Here we are again with another Truck Driver Song to help you put some miles behind you as you tap your toes. This week, it’s one of the hits from a 70s trucking icon.
Nearly everything about C.W. McCall is fabricated. We don’t mean to say that he’s not a real person who performs truck driving country songs. We mean that he was basically conceptualized by an ad agency looking to sell products based on the image of trucking in the 70s. Truck driving was huge in the 70s as the country fell in love with the pioneer lifestyle and outlaw image of truckers. It took over Hollywood and Nashville as the country went crazy for cowboys and CBs.

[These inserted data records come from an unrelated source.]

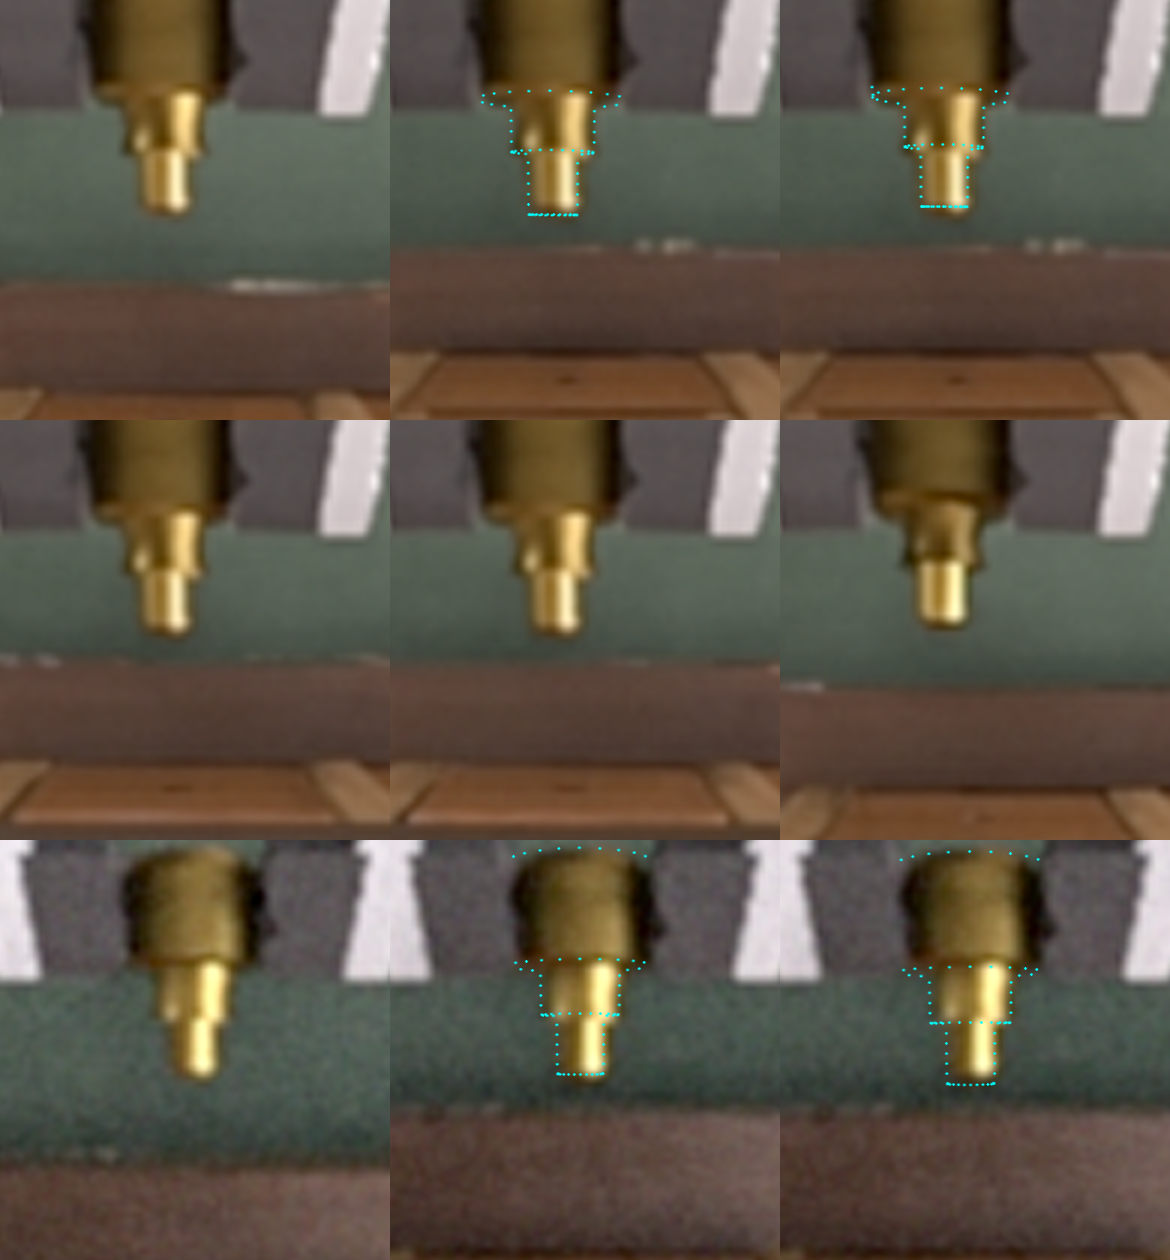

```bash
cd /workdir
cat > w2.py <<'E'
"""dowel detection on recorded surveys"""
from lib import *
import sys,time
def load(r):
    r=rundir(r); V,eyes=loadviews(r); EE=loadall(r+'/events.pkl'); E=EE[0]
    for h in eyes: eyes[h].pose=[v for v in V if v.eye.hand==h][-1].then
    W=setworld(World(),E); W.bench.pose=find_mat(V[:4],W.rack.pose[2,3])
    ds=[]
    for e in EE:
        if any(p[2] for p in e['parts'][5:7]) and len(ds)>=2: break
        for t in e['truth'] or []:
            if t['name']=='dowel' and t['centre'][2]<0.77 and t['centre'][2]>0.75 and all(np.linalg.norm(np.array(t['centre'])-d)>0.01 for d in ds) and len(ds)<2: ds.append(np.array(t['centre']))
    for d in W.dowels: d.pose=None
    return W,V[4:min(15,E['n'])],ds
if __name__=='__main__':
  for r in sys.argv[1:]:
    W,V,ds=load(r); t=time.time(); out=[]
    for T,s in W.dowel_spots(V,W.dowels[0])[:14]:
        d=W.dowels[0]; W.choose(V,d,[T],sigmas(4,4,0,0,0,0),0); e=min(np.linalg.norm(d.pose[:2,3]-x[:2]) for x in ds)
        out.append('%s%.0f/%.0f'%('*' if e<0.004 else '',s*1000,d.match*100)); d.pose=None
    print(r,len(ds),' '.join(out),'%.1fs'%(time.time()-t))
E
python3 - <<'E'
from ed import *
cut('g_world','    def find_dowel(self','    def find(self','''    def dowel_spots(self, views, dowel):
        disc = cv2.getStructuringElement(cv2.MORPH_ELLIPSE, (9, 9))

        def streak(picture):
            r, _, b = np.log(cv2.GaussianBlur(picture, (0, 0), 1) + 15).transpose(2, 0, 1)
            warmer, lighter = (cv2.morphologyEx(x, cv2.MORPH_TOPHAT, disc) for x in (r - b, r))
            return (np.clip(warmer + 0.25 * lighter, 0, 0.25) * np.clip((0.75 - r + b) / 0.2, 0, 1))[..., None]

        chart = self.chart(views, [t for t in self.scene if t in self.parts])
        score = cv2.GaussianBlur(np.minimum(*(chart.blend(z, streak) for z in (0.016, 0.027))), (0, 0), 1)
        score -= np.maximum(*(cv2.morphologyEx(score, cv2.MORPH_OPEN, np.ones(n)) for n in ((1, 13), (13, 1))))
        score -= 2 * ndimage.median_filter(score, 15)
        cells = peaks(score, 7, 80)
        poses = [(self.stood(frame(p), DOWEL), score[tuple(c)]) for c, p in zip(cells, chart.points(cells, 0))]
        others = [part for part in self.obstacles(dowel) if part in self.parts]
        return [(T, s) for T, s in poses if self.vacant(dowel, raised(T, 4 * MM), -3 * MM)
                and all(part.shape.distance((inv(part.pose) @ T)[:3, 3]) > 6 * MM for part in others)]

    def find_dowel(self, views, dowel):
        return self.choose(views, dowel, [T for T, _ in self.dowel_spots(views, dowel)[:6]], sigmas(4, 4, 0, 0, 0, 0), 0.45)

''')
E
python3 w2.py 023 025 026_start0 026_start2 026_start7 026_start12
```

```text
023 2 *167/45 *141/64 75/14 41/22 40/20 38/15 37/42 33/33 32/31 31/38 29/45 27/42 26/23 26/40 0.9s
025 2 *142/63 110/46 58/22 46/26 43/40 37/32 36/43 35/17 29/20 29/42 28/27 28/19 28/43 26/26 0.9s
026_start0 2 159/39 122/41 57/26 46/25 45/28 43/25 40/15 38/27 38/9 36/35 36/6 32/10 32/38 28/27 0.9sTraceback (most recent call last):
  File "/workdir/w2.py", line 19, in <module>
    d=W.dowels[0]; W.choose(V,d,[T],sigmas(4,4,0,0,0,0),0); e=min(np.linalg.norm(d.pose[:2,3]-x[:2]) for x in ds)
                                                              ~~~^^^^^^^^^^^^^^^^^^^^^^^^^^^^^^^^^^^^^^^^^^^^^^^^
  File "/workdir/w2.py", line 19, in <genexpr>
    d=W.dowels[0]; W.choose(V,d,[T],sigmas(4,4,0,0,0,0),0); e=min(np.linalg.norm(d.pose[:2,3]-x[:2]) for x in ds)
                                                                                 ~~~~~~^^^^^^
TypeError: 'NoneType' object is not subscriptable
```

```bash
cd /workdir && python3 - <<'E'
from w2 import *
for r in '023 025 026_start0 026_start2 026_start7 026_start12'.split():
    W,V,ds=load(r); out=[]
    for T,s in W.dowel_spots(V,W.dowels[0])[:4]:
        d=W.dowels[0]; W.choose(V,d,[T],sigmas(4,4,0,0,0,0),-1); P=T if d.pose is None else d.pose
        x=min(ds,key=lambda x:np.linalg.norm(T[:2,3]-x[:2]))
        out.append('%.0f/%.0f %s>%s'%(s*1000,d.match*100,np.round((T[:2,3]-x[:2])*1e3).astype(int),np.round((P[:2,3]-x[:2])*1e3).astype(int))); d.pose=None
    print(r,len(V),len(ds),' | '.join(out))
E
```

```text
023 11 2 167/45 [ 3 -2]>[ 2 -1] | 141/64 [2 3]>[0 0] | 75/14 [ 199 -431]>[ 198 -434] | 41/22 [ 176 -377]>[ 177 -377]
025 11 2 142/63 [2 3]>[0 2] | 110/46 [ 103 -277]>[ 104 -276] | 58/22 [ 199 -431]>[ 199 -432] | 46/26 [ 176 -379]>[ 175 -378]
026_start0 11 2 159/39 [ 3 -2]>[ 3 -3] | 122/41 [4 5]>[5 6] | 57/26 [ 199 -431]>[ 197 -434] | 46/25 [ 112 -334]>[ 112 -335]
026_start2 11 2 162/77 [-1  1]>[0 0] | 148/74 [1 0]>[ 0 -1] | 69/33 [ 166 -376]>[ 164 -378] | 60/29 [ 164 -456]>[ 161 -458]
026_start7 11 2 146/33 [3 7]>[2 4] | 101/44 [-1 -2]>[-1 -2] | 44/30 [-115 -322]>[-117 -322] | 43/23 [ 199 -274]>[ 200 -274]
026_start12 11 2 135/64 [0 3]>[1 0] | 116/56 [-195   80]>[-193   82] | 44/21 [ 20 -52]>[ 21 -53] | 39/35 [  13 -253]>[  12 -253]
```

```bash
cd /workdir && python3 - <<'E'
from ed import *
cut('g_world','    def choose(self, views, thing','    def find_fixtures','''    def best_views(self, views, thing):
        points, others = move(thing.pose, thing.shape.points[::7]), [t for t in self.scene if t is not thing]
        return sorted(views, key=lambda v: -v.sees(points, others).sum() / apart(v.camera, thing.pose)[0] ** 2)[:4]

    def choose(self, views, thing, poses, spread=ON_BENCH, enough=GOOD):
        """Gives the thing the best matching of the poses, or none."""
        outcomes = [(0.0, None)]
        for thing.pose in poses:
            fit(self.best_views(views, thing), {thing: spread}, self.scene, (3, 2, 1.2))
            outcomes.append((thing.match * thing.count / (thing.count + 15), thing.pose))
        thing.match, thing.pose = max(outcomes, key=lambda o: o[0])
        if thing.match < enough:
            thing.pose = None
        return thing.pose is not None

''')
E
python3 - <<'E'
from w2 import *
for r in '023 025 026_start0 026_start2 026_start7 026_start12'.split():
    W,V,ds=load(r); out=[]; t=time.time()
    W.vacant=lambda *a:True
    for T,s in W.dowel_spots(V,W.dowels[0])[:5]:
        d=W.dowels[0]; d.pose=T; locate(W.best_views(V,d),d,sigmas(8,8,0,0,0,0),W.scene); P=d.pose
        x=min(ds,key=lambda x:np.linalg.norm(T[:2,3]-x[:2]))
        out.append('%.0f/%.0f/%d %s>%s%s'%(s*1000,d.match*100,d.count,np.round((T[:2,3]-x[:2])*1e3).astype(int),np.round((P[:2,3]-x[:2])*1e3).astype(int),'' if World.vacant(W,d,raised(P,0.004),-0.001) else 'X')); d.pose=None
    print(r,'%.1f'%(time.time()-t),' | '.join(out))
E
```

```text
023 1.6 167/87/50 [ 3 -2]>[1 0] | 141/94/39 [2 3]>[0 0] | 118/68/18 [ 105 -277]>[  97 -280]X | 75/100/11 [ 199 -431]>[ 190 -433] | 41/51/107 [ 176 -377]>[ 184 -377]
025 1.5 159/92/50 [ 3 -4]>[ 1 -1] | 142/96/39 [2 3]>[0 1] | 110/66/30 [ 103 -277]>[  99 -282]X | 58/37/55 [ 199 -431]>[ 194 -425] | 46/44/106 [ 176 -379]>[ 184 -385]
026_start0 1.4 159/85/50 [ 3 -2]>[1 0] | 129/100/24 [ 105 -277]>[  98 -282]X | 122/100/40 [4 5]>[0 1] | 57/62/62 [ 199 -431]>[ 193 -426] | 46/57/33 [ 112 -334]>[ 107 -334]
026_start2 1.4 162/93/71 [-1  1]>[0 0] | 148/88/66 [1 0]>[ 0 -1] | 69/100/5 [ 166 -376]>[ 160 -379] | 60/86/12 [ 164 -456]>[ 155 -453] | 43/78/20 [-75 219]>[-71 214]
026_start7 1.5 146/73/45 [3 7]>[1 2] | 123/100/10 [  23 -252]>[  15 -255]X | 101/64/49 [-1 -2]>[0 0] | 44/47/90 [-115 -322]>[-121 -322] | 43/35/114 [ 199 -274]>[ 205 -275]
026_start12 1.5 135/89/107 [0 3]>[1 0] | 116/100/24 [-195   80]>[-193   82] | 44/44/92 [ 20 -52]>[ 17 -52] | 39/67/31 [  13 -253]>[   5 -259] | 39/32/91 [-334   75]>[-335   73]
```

In 1973, while working as a creative director for Bozell & Jacobs, an Omaha, Nebraska advertising agency, William Fries created a Clio Award-winning (1974) television advertising campaign advertising Old Home Bread for the Metz Baking Company. The advertisements featured a truck driver named C. W. McCall, who was played by Dallas, Texas, actor Jim Finlayson. The waitress named Mavis Davis was played by Dallas actress Jean McBride Capps. The commercial’s success led to songs such as “Old Home Filler-Up an’ Keep on a-Truckin’ Café”, “Wolf Creek Pass” and “Black Bear Road”. Fries sang and wrote the lyrics and Chip Davis, later of Mannheim Steamroller, wrote the music. Later Fries would come to personally embody his creation to sing some of the big trucking country hits of the 70s.
McCall’s biggest hit, “Convoy” would later become the inspiration for a big budget Hollywood movie about some rogue truck drivers who bucked the system because they felt they were over-regulated (sound familiar?). So a movie, based on a song story, created by a fictional character, created by an ad agency wonk, started the whole ball rolling. What a long strange trip it’s been.